The initial impetus for the consortium came from a call put out by the European Commission for the best and the brightest in sequencing tech development to get together and push third-generation sequencing into a widely available reality. Gut and his colleagues attracted attention for work they had done involving DNA analysis technology, transcript, protein, and cell-based work. "The way these consortia work is that you have to set up a group of scientists working in different European countries who are willing to stick their expertise behind one joint goal," he says, "so I put my head together with a couple of colleagues and we started involving this group of people that ended up with 10 academic partners."
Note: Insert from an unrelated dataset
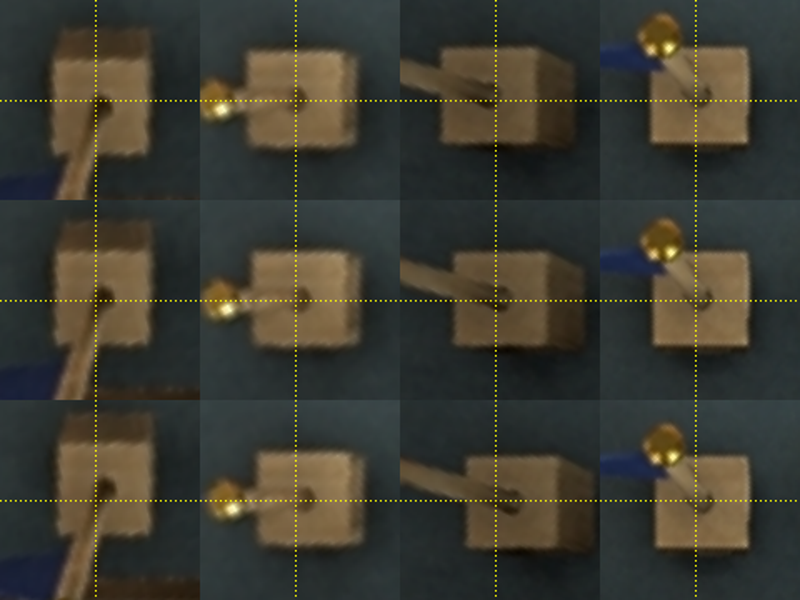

If the project is extended beyond 2012, Gut hopes to have a method on hand that will allow him to sequence 2,000 individuals to full coverage per week. "Preferably not the way we do this nowadays, with -Solexa sequences or SOLiD sequences, but to sequence it on long range and then assemble the genome coming from that," he says. "This will make assembling a genome far easier … and you will have all the information — copy number variation, inversions, small deletions, small insertions — and you will see everything if you can do this. So that's the tool I want to have in my hands."

The big picture for Gut and other researchers in the consortium is not just a flash-bang third-generation sequencing platform, but the ability to bring all of this nucleic acid detection technology to the benefit of individual patients. The consortium plans to unveil its progress this March at the Third Paris Workshop on Genomic Epidemiology.